In July 2014, The Securities and Exchange Commission approved substantial changes to the rules governing money market funds (MMFs). As investors adapt to the new regulatory environment, they are re-evaluating their liquidity strategies and considering their investment options.

The new rules will not take effect in a vacuum—quite the contrary. Other global financial regulations, most notably Basel III, will impact the relative attractiveness of MMFs as compared with bank deposits. A new interest rate environment will likely change the yields of and the spreads between prime and government MMFs. In the government MMF sector especially, more difficult supply/demand dynamics for eligible securities could present new challenges.

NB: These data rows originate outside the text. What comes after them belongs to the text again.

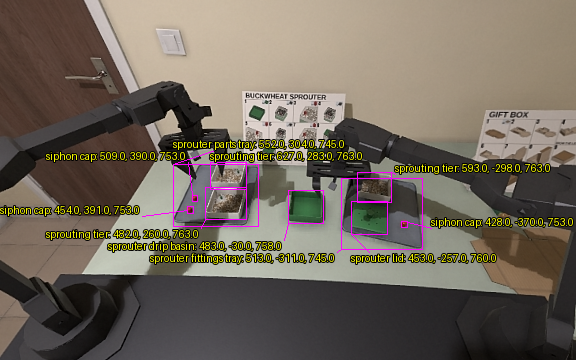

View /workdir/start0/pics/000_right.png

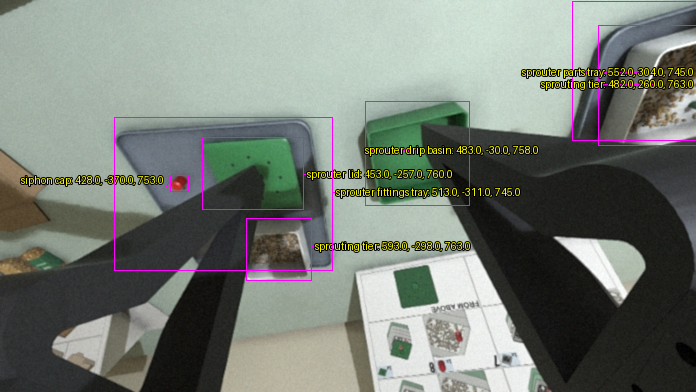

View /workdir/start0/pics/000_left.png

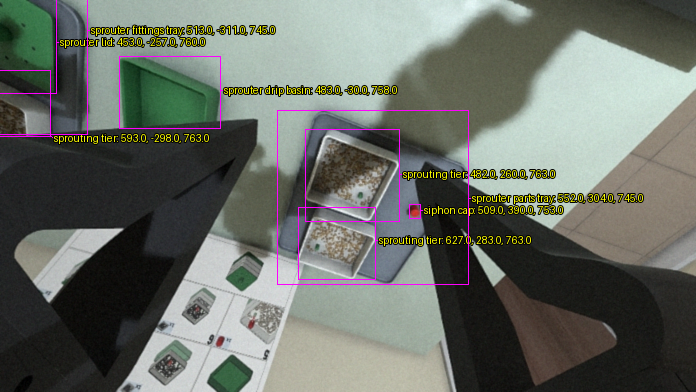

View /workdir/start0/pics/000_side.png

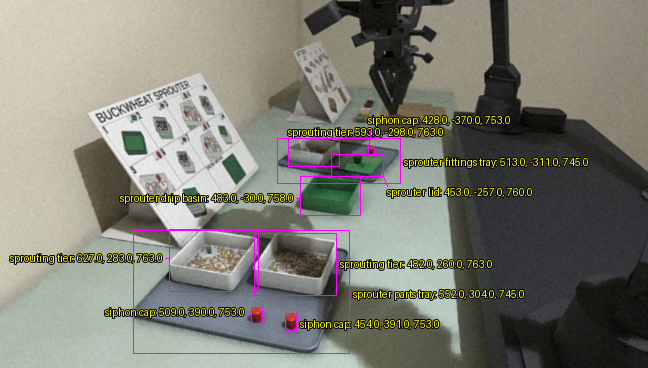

As liquidity investors contemplate these sometimes countervailing forces, they should know that MMF reforms, beginning with those adopted in 2010 (amendments to Rule 2a-7 under the Investment Company Act of 1940), have made the industry stronger and more transparent. Two key changes approved in July 2014 will take effect in October 2016, following a two-year transition period:
  • Institutional prime and municipal MMFs must float their market-based net asset values by executing sales and redemptions based on the current market values of the securities in their portfolios, rounded to the fourth decimal place. (Institutional funds are defined as non-retail funds; retail funds must limit their beneficial owners to “natural persons.”)  
  • The board of trustees of an MMF may impose a liquidity fee or redemption gate if the fund’s weekly liquidity assets fall below 30% of total assets. Government MMFs are not required to be subject to the fee and gate.